Internet maven Marshall (Ultimate Guide to Facebook Advertising, 2017, etc.) joins with Google AdWords evangelist Rhodes and web specialist Todd, two debut authors, to delve deeply into advertising on the world’s leading search engine. This voluminous fifth edition boasts 37 chapters that manage to address the needs of both novice and advanced users of Google AdWords. For the real pros, the authors serve bonus material online (at perrymarshall.com/supplement) that includes extended reports and videos. Keywords are the core of Google AdWords, and this book authoritatively explains how to find profitable ones, implement keyword matching, and use the Google Keyword Planner. The content is more expansive than keywords alone; also included are excellent chapters on writing Google ads, following the company’s editorial guidelines, split testing, conversion tracking, bidding strategies, and more.
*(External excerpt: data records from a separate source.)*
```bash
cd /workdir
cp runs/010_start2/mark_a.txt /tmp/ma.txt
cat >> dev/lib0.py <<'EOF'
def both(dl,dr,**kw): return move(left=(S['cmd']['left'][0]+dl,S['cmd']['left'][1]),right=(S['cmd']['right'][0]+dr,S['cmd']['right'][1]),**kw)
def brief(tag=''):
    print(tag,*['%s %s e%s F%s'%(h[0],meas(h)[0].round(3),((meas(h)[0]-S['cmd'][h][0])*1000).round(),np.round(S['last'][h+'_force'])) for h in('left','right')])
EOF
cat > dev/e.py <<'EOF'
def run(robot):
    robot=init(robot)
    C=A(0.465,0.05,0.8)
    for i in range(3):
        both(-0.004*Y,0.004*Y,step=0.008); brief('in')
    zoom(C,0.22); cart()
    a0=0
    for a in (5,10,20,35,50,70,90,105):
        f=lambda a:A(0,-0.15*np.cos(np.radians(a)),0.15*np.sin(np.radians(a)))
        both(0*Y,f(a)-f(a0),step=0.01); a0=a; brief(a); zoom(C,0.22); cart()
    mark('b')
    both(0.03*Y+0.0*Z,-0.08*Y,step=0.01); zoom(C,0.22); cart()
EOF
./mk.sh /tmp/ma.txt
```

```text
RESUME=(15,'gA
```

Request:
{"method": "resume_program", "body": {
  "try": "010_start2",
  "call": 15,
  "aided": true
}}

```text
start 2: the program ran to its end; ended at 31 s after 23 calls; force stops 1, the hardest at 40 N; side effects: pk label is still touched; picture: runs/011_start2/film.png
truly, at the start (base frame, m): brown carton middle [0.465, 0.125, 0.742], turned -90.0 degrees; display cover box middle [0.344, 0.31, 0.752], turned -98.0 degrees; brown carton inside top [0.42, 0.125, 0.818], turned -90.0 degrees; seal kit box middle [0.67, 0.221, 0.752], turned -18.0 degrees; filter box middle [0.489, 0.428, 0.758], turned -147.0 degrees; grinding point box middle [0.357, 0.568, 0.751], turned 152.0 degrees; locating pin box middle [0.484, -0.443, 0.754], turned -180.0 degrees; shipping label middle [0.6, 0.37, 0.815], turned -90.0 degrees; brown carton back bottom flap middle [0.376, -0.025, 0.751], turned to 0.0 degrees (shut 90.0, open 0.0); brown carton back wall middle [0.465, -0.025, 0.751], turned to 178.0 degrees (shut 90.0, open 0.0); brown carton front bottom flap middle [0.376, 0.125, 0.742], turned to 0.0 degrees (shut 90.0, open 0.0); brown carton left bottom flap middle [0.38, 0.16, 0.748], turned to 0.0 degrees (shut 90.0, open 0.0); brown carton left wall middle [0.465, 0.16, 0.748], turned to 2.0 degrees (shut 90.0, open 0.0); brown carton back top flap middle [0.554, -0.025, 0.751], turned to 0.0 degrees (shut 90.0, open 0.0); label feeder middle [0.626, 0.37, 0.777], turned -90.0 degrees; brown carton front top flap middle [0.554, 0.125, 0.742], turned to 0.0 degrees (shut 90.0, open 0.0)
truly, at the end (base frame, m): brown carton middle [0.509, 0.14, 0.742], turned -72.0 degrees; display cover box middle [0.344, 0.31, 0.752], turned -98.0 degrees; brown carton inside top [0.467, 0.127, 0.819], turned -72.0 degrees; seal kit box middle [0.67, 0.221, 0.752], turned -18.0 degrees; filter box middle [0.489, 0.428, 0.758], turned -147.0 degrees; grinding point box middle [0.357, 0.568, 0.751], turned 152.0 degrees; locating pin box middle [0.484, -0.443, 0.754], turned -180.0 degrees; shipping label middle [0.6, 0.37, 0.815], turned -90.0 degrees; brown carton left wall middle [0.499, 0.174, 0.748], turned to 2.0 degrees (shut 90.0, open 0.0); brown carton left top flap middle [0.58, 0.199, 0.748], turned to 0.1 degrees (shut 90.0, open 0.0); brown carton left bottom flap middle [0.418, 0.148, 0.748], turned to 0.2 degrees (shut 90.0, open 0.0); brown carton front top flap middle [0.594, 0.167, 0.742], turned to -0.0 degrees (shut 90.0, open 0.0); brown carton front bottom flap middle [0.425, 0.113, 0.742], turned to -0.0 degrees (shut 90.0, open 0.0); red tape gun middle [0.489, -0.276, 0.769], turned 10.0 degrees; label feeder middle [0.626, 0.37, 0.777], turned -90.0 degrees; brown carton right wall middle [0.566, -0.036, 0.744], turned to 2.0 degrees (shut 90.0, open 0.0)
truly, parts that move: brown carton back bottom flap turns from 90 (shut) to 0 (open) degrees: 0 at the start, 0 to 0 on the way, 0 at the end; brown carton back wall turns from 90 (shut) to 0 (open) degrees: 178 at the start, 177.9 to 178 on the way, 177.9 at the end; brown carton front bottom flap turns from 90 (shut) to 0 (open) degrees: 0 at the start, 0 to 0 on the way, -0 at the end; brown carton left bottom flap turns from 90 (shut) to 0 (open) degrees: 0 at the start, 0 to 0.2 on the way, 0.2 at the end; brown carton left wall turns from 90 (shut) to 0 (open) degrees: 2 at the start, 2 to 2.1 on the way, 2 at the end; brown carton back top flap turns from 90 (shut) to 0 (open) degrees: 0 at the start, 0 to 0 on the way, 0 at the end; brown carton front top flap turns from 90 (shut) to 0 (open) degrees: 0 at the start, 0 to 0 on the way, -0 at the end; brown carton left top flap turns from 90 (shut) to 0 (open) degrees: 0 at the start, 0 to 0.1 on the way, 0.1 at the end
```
The manual also goes beyond Google AdWords to cover landing pages, Google’s Display Network, advertising on YouTube, Google Shopping Campaigns, Google Analytics, and remarketing (aka behavioral retargeting), which the authors call “the single most profitable online advertising strategy.” The chapters on marketing are particularly astute. For example, an ode to the 80/20 rule (with material extracted and condensed from Marshall’s book on the subject) takes the popular formula and demonstrates how it can extend to online marketing and “just about everything you can measure in a business.” A smart chapter regarding the use of email marketing offers tips for how to transform clicks generated through Google AdWords into a valuable list that can be used for long-term cultivation. The how-to’s throughout the volume are its greatest strength because the authors not only provide lucid explanations, they often include screenshots that illustrate tactics and techniques as well. Oversize pages enhance the screenshots, and frequent sidebars facilitate readability. In a novel nod to online marketing’s direct marketing roots, the authors include a number of excerpts from the 1923 book Scientific Advertising by Claude Hopkins. “Uncle Claude,” as this outstanding guide affectionately calls him, pioneered results-driven advertising, so celebrating Hopkins by relating his timeless wisdom to modern-day marketing is a nice touch.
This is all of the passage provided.